The Hospitality Lawg would like to thank Leah Williams for contributing to this post. Ms. Williams focuses her practice on practice on the defense of employers against claims of wrongful termination and discrimination.
The dawn of Social Media presents several issues for the hospitality industry to grapple with. One that has received significant media attention lately is whether an employer can terminate an employee based upon the employee’s tweets or Facebook posts. But as with other “new” scenarios presented by the Internet, the answer appears to rely on the application of “old” principles.
Last month, the NLRB’s Acting General Counsel issued a report on when it is lawful and unlawful to discipline employees for social media activities. The report focused on a number of advice memorandums. In the four instances where the employee speech was found to be protected under Section 7 of the National Labor Relations Act, the General Counsel noted that:
- the communications concerned the terms and conditions of employment;
- the subject of the communication was brought to management’s attention or the employee had reason to believe the communication would result in a discussion with management;
- the communications addressed the shared concerns of employees; and
- the communications were directed at coworkers and/or discussed with coworkers.
In the other advice memorandums where it was determined that the employee’s use of social media was not protected activity, the facts demonstrated that the communication was not aimed toward the employee’s coworkers, that the communications did not concern the terms and conditions of employment, and/or that the employee did not try to raise the issue with management or expect that a dialogue with management would result.
The General Counsel’s report, as well as the September 2 social media-focused post-hearing decision in Hispanics United of Buffalo Inc., send a clear message. Hospitality employers must tread very carefully in seeking to promulgate policies that regulate the activities of employees on social media sites:
- Certainly, any social media policy which seeks to regulate discussion among employees concerning the workplace or their terms of employment will be deemed unlawful and overbroad by the NLRB to the extent that it regulates protected concerted activity under Section 7 of the NLRA.
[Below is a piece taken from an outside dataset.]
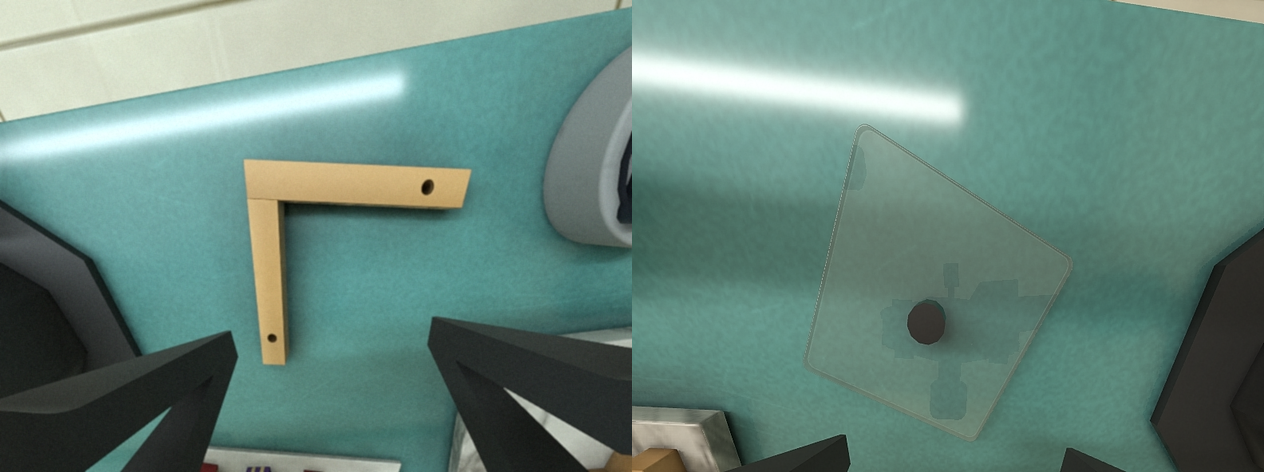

- Defenses for disciplining an employee who engages in concerted activity are very limited. Swear words, insults and even defamation are in most cases insufficient to render the communication unprotected.
These principles are consistent with long-term NLRA precedent that holds that employee conduct must be significantly outside the realm of normal workplace conduct to lose protection. Accordingly, hospitality companies are advised to consult with legal counsel before implementing employee social media policies.